Inhibition of growth and metastasis of syngeneic transplantable tumours by an aromatic retinoic acid analogue. 2. T cell dependence of retinoid effects in vivo.

作者信息

Eccles S A, Purvies H P, Barnett S C, Alexander P

出版信息

Cancer Immunol Immunother. 1985;19(2):115-20. doi: 10.1007/BF00199718.

Abstract

An aromatic retinoic acid analogue (Ro 10-9359) previously shown to be capable of inhibiting the growth and metastasis of immunogenic sarcomas and carcinomas (see accompanying paper) was tested for its anti-tumour effects in various categories of immune-deprived mice. 'Non-specific' immunosuppression evoked by sub-lethal whole-body X-irradiation abolished the inhibition of tumour growth induced by Ro 10-9359 in immunocompetent syngeneic hosts. Also, retinoid treatment of three categories of T-lymphocyte-deprived mice (nu/nu; thymectomized-irradiated; and cyclosporin A-treated) was ineffective in reducing the local growth rate or inhibiting spontaneous metastasis of their tumours; in fact, regardless of retinoid treatment the tumours grew faster and metastasized more widely in immunosuppressed animals than in controls.

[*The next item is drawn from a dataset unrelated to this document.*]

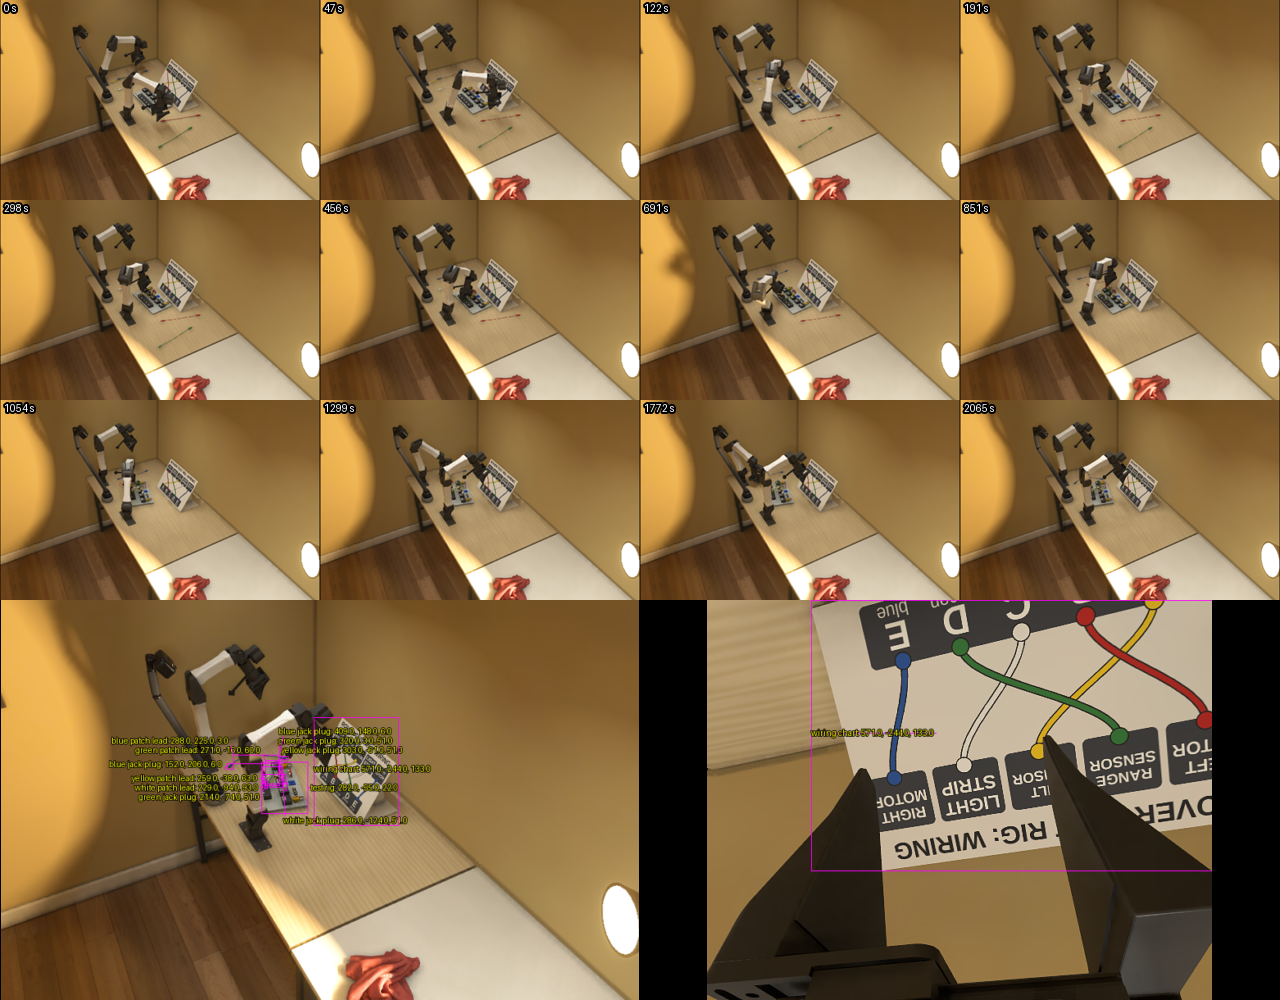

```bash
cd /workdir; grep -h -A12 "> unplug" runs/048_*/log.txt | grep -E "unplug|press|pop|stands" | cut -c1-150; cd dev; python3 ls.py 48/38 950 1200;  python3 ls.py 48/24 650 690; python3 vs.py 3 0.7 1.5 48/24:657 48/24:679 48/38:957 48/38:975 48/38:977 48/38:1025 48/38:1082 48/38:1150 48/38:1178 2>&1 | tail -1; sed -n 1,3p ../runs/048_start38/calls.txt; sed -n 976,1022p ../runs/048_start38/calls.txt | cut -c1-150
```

Silica and carrageenan (which are toxic to mononuclear phagocytes) did not interfere with the inhibitory effects of Ro 10-9359 on tumour growth, and did not themselves potentiate metastasis; however, both agents prevented the abolition of DM6 carcinoma metastasis by retinoids. APD, which inhibits the 'accessory cell' function of macrophages did not reduce the effectiveness of Ro 10-9359 against local tumours. However, in contrast to silica and carrageenan this agent did increase the incidence of metastasis of DM6 carcinoma from 40% to 60%, but in the presence of retinoids only 20% of mice succumbed to secondary disease. These results suggest an essential role for T lymphocytes in retinoid-induced local tumour growth inhibition, and a further contribution of mononuclear phagocytes to the prevention of metastatic disease.

摘要

一种芳香维甲酸类似物(Ro 10 - 9359),先前已证明其能够抑制免疫原性肉瘤和癌的生长及转移(见随附论文),在各类免疫缺陷小鼠中对其抗肿瘤作用进行了测试。亚致死剂量的全身X射线照射引起的“非特异性”免疫抑制消除了Ro 10 - 9359在免疫健全的同基因宿主中对肿瘤生长的抑制作用。此外,对三类T淋巴细胞缺陷小鼠(裸鼠;胸腺切除 - 照射;以及环孢素A处理)进行维甲酸治疗,在降低其肿瘤的局部生长速率或抑制肿瘤自发转移方面均无效;事实上,无论是否进行维甲酸治疗,免疫抑制动物体内的肿瘤都比对照组生长得更快且转移更广泛。二氧化硅和角叉菜胶(对单核吞噬细胞有毒性)并不干扰Ro 10 - 9359对肿瘤生长的抑制作用,且它们自身也不会增强转移;然而,这两种物质都能阻止维甲酸对DM6癌转移的消除作用。抑制巨噬细胞“辅助细胞”功能的APD并没有降低Ro 10 - 9359对局部肿瘤的疗效。然而,与二氧化硅和角叉菜胶不同的是,这种物质确实将DM6癌的转移发生率从40%提高到了60%,但在存在维甲酸的情况下,只有20%的小鼠死于继发性疾病。这些结果表明T淋巴细胞在维甲酸诱导的局部肿瘤生长抑制中起关键作用,并且单核吞噬细胞对预防转移性疾病有进一步贡献。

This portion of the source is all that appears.